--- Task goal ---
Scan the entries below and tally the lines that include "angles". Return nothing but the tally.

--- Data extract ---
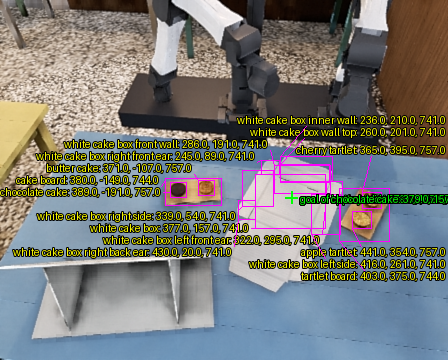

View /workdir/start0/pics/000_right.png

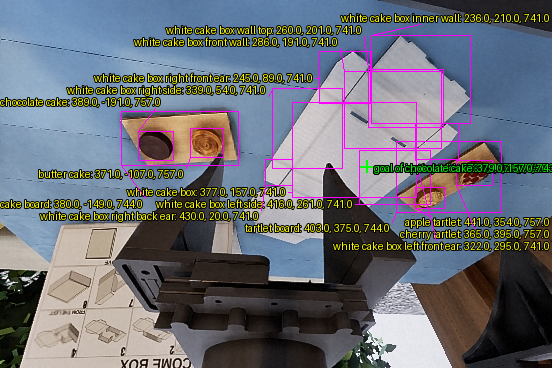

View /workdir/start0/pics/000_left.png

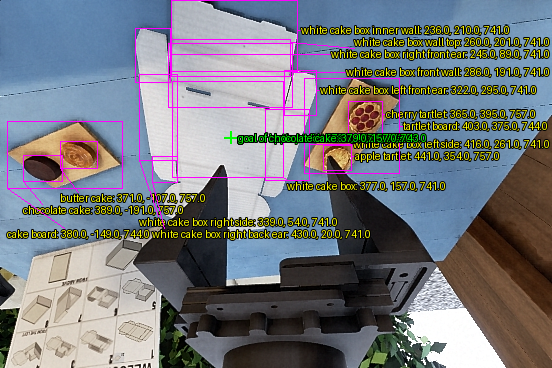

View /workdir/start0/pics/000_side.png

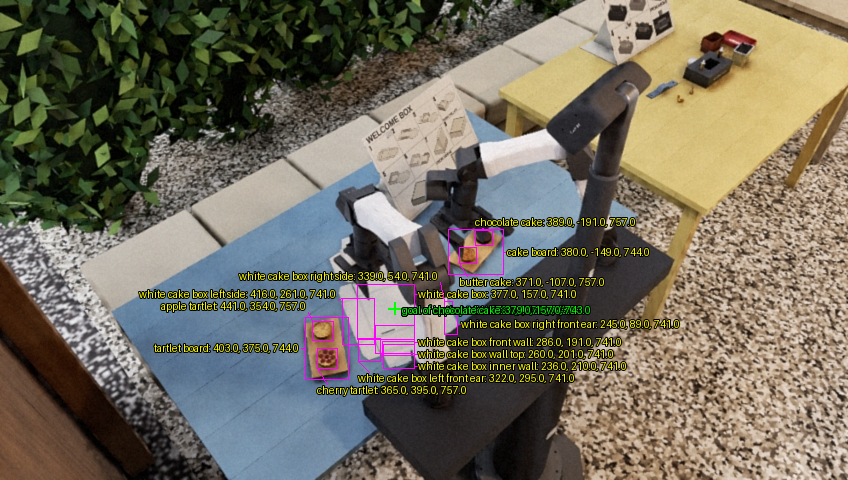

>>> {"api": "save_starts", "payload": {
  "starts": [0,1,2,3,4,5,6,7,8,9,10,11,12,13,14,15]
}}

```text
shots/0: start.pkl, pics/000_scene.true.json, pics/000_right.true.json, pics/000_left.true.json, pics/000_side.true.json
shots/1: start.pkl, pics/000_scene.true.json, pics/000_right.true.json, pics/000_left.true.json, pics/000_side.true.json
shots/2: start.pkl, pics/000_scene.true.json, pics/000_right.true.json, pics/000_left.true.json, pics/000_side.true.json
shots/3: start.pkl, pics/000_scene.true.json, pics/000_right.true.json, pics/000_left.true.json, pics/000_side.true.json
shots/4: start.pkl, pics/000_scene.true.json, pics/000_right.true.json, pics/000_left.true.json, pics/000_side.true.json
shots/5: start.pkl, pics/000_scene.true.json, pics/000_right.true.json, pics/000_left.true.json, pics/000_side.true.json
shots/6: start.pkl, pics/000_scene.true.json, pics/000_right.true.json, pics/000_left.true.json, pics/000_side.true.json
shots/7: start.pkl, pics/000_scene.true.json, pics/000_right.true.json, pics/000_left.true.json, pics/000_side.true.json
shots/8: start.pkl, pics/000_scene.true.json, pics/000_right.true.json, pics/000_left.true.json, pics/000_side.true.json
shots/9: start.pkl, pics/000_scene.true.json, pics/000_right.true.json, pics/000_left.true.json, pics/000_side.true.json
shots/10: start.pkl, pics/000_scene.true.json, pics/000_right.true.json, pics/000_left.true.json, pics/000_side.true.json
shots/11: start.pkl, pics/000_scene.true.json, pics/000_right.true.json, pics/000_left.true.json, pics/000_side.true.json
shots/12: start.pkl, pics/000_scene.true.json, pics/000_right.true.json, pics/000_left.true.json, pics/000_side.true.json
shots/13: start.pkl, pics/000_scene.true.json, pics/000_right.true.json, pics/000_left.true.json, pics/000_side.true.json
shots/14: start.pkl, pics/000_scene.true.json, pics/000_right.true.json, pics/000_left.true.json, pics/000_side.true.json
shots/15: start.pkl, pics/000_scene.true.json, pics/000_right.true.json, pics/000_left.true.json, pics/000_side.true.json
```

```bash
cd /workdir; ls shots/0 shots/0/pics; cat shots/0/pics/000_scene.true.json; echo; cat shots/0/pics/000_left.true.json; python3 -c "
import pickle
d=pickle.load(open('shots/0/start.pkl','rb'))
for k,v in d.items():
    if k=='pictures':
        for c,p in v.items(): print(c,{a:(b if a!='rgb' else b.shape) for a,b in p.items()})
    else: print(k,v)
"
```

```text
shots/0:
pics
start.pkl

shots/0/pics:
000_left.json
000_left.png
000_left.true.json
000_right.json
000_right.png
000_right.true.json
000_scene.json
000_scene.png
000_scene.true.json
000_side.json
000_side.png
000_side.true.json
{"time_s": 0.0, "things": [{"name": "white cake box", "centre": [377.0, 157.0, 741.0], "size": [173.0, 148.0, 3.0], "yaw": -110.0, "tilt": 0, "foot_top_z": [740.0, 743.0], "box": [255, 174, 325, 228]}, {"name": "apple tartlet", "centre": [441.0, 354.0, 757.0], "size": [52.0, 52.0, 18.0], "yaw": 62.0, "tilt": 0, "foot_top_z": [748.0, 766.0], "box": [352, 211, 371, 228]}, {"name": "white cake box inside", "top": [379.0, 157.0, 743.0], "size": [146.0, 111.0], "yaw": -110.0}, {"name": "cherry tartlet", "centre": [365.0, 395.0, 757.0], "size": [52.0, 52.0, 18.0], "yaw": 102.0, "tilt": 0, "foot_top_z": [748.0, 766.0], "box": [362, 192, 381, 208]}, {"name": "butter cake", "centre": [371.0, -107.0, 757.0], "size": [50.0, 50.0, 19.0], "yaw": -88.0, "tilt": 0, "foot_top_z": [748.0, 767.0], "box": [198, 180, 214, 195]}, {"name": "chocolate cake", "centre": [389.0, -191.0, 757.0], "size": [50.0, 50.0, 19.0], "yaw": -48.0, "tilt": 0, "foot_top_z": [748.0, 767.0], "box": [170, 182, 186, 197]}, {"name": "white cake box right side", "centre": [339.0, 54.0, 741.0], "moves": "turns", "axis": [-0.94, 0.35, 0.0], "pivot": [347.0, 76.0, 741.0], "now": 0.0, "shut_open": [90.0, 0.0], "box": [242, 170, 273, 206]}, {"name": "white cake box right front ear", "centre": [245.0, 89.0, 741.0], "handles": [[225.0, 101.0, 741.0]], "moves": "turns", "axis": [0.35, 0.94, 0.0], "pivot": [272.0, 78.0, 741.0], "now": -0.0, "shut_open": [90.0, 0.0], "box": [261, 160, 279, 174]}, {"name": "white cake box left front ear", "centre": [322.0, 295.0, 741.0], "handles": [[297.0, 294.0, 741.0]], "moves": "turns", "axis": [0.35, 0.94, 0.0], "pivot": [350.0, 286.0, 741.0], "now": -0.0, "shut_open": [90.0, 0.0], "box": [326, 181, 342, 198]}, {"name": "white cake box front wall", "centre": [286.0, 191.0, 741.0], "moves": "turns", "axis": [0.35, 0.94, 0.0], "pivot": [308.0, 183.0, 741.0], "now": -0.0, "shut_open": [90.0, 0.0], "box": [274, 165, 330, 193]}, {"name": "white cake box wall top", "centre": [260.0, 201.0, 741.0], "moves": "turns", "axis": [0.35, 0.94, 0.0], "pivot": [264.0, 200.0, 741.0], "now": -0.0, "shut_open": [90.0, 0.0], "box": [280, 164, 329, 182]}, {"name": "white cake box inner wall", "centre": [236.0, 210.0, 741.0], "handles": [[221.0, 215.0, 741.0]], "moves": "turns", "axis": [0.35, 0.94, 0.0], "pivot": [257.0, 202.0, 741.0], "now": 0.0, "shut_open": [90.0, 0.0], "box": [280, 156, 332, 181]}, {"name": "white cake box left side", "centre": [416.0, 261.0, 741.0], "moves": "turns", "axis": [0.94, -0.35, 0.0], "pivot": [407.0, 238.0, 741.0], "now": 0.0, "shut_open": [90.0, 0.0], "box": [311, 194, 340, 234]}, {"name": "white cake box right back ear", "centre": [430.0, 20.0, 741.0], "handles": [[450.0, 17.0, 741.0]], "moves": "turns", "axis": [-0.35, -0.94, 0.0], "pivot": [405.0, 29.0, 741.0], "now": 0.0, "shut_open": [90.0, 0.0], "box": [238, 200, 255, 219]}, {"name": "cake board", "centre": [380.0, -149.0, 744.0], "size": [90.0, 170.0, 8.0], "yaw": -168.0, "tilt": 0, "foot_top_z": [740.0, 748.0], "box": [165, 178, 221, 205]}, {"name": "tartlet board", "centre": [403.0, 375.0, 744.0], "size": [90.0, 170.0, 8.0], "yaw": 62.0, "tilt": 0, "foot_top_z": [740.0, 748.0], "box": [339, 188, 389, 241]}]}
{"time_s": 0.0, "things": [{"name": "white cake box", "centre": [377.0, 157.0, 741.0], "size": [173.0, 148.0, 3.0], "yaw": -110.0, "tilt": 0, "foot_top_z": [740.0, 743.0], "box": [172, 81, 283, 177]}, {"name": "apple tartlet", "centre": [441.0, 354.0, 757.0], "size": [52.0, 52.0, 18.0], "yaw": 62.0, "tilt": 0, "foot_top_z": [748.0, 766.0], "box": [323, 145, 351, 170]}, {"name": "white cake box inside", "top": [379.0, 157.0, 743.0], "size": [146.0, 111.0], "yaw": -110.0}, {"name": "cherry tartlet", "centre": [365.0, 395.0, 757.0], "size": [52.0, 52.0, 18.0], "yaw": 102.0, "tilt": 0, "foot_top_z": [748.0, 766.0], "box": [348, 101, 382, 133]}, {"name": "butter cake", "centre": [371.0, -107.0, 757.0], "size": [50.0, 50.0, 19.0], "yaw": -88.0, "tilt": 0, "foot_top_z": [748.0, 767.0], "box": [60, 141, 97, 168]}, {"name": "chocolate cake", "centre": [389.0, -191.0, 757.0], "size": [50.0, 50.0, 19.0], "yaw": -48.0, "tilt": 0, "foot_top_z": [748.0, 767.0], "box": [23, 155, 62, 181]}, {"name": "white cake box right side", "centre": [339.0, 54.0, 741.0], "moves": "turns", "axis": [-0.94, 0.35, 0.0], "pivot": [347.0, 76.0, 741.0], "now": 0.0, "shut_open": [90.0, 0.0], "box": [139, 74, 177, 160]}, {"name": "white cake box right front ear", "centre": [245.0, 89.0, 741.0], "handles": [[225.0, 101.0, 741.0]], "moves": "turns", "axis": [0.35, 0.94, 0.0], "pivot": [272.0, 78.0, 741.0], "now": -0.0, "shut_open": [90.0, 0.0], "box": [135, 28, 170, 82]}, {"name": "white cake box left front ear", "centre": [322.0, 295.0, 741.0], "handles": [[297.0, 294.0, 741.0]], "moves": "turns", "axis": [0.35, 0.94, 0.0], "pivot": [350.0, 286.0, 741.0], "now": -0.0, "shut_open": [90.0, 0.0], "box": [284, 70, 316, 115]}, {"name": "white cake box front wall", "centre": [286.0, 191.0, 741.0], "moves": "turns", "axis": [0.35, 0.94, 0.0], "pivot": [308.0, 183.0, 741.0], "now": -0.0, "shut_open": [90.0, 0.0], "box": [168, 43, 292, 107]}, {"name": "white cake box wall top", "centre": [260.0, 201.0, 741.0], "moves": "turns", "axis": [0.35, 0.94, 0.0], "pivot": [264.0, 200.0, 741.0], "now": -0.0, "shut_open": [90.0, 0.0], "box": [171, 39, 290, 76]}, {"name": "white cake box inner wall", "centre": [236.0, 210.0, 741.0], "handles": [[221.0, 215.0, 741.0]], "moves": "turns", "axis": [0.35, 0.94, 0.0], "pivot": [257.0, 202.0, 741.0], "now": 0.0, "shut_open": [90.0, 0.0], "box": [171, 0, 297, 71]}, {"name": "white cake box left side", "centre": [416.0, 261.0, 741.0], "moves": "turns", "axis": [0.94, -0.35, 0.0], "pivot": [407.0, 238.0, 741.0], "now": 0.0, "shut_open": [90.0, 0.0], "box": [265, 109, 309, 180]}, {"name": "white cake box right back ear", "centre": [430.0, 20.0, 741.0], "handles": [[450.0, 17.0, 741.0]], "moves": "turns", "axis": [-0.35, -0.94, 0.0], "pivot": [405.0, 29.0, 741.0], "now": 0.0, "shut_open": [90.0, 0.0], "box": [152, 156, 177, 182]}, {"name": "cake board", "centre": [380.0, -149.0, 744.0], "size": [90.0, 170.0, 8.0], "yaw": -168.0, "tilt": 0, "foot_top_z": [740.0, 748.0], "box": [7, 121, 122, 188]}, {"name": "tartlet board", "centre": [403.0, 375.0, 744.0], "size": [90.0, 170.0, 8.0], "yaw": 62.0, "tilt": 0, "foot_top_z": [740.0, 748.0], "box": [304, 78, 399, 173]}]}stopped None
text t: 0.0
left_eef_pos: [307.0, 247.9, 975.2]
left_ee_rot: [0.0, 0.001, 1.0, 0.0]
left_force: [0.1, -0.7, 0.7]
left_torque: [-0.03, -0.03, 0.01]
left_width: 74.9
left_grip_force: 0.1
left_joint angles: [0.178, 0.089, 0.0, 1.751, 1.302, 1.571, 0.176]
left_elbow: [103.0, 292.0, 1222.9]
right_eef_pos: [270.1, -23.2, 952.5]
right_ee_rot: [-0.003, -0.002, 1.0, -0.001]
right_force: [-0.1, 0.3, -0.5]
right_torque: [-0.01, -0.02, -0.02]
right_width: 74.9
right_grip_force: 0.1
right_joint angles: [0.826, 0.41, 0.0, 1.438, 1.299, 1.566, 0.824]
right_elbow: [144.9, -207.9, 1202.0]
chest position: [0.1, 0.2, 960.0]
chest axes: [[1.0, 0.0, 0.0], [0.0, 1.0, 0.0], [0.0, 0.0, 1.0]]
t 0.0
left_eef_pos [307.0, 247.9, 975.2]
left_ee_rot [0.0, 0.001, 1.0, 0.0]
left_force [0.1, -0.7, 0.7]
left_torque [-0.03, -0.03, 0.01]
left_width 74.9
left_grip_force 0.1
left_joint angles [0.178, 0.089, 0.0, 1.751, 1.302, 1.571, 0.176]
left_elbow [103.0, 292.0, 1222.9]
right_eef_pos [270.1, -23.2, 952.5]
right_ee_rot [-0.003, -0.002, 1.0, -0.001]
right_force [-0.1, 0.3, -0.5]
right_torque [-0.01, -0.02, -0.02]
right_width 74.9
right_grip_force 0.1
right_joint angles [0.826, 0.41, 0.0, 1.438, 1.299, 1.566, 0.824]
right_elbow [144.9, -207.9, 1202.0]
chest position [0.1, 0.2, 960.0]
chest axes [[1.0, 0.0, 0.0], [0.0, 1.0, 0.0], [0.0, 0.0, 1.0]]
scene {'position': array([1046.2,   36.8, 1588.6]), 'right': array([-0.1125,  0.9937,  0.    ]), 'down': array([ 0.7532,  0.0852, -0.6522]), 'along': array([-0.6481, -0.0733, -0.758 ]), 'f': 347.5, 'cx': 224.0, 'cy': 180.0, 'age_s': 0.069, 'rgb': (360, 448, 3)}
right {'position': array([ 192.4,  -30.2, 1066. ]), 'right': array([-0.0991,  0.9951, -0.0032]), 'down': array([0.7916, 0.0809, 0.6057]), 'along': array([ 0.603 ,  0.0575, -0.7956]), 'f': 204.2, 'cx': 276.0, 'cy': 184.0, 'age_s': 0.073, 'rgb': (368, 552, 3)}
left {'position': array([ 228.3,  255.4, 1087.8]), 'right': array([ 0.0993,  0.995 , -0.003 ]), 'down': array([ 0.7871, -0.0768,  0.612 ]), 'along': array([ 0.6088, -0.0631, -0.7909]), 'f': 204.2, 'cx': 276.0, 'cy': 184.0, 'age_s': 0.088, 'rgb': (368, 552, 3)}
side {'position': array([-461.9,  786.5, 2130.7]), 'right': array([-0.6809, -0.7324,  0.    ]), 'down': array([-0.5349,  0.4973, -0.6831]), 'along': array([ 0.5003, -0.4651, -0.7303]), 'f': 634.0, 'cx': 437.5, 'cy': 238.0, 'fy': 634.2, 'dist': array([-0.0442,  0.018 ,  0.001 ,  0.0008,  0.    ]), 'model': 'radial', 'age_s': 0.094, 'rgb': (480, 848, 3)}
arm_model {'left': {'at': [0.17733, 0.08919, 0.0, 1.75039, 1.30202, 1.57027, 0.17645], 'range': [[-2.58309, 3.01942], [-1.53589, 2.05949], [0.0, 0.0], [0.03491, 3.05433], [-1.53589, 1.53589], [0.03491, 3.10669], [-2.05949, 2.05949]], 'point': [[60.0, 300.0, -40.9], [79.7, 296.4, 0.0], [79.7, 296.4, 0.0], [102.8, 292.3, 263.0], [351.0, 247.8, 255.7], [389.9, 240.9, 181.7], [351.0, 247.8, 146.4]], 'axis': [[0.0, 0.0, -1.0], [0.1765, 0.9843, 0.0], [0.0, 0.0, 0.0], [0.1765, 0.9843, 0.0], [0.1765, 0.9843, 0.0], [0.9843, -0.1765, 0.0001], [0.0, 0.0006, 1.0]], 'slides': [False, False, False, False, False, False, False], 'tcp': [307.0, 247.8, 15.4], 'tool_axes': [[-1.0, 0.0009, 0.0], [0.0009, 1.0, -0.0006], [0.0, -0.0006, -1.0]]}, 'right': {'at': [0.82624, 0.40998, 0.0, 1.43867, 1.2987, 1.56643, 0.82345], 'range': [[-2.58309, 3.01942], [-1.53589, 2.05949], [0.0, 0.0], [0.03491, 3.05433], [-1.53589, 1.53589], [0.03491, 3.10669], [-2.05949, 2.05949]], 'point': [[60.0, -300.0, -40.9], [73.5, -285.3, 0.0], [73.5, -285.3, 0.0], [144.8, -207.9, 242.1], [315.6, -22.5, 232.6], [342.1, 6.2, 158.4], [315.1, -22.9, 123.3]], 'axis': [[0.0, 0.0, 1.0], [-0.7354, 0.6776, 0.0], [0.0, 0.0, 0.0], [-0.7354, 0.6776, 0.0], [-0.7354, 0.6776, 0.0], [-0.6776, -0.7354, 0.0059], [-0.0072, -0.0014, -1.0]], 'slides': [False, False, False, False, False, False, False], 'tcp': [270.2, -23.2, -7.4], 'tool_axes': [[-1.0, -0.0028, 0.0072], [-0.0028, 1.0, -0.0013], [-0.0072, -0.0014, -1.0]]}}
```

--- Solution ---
4